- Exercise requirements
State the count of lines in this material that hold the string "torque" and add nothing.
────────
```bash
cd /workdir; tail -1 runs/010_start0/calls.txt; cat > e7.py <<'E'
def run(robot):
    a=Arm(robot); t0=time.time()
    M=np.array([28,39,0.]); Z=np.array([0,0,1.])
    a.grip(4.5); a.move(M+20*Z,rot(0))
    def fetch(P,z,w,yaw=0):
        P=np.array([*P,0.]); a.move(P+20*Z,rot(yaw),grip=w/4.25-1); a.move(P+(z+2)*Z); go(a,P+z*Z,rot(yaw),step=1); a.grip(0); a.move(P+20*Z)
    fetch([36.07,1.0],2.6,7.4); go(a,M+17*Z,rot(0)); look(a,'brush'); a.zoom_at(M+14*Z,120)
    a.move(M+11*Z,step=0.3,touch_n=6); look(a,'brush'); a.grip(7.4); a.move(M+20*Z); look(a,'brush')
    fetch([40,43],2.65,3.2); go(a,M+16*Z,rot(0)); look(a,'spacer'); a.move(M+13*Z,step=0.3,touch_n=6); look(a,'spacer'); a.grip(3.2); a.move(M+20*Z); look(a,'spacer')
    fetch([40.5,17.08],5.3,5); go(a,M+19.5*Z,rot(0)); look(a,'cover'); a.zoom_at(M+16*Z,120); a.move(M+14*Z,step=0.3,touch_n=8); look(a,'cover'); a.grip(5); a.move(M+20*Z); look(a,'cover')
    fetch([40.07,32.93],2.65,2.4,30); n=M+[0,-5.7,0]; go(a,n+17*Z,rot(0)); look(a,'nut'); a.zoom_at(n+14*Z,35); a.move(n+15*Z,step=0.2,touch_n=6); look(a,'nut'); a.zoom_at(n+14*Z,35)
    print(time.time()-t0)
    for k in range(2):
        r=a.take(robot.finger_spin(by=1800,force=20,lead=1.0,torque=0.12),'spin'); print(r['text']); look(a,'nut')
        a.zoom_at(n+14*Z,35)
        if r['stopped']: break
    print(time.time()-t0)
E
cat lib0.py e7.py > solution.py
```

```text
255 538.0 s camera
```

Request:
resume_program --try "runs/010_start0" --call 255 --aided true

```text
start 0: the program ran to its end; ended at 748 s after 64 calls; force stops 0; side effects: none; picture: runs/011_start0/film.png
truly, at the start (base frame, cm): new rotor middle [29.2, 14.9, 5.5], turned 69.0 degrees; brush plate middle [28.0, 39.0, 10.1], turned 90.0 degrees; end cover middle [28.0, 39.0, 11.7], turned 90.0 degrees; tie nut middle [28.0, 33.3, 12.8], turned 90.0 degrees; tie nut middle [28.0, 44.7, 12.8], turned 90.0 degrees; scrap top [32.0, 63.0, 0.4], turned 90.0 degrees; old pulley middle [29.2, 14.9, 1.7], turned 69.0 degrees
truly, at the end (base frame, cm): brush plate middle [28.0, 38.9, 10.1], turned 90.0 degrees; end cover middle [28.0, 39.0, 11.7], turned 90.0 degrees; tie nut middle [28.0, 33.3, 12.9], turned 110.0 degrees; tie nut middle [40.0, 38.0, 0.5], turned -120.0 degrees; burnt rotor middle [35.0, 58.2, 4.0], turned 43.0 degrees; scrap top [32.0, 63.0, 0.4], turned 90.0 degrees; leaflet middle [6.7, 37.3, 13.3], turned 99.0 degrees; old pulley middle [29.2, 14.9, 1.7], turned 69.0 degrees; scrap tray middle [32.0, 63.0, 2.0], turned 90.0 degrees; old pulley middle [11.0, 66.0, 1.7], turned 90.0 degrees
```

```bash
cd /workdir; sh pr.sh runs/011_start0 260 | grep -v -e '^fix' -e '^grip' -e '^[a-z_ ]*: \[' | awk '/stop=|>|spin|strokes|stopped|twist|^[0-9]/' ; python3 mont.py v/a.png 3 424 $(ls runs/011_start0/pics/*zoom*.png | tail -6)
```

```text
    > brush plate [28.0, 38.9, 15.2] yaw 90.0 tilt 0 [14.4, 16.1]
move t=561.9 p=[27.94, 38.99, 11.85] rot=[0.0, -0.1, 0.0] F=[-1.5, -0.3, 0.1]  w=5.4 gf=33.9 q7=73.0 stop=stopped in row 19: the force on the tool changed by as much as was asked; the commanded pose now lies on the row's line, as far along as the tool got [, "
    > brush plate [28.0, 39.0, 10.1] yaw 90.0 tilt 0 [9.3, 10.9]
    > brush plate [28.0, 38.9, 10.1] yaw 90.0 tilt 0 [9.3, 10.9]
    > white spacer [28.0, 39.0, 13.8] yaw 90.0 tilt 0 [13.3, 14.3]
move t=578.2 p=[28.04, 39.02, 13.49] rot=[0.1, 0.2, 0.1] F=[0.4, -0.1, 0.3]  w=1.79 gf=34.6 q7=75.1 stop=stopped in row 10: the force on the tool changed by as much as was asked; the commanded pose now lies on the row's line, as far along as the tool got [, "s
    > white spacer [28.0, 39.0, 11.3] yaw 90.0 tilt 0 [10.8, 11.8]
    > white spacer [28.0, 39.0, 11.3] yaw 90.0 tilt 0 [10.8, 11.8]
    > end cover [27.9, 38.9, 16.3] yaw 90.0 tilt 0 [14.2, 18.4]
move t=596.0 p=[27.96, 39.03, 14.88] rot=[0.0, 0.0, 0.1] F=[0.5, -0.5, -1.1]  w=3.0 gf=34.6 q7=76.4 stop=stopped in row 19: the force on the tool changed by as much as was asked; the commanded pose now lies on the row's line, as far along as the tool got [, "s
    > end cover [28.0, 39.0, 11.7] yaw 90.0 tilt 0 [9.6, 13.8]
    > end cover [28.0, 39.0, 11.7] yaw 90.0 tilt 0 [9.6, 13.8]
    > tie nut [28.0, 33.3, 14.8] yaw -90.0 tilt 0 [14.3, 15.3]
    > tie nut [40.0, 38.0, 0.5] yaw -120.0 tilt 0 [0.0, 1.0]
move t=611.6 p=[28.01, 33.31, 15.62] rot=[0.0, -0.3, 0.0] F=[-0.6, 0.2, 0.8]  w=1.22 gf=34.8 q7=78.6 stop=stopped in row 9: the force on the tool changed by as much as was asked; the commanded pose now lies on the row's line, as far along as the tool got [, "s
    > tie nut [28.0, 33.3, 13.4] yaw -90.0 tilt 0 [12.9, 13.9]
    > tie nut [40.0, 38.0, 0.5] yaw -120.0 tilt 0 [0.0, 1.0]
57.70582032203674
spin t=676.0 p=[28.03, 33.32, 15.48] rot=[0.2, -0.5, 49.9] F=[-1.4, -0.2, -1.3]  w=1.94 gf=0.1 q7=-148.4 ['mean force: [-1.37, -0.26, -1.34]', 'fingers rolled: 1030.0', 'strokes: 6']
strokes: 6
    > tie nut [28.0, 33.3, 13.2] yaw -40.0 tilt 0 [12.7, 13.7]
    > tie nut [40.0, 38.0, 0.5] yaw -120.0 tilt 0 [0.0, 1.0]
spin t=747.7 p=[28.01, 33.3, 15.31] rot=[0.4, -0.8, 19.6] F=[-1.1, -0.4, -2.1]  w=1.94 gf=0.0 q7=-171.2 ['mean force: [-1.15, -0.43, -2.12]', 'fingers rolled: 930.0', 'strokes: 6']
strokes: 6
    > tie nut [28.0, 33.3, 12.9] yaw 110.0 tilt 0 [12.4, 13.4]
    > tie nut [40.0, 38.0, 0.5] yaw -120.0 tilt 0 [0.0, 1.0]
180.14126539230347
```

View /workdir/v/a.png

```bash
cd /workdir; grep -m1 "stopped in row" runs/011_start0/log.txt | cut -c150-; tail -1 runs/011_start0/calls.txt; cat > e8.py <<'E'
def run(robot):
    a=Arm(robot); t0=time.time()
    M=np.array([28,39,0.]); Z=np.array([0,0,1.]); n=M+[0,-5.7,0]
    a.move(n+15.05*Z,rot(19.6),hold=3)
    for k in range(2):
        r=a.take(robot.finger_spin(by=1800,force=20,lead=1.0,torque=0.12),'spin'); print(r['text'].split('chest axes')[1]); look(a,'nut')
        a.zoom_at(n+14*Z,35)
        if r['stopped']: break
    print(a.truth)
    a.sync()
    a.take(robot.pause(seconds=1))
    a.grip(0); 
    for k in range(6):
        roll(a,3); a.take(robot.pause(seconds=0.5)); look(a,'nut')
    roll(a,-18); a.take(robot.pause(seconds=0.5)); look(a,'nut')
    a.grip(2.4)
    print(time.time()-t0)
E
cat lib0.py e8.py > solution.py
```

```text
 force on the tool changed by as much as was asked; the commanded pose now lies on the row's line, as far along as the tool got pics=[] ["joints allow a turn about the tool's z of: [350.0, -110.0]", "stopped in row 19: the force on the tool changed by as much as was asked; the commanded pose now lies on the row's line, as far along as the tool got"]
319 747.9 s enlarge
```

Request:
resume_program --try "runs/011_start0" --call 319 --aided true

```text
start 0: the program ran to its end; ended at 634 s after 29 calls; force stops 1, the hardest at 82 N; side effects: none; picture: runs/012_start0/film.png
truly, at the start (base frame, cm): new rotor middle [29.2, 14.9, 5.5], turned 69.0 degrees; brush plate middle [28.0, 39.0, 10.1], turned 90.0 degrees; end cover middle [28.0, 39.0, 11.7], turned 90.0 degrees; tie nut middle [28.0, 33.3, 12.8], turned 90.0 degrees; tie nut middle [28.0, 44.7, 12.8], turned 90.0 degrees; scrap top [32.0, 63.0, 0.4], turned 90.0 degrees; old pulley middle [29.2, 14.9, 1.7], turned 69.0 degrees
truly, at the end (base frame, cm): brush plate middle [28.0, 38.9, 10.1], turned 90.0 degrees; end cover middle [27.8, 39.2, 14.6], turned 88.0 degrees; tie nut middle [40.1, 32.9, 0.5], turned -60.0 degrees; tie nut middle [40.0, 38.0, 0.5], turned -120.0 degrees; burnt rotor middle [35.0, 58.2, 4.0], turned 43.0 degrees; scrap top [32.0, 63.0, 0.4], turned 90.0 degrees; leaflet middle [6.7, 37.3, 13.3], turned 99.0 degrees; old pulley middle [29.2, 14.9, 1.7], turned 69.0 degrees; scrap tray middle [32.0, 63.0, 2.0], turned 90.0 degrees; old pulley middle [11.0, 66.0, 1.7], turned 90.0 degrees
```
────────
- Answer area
2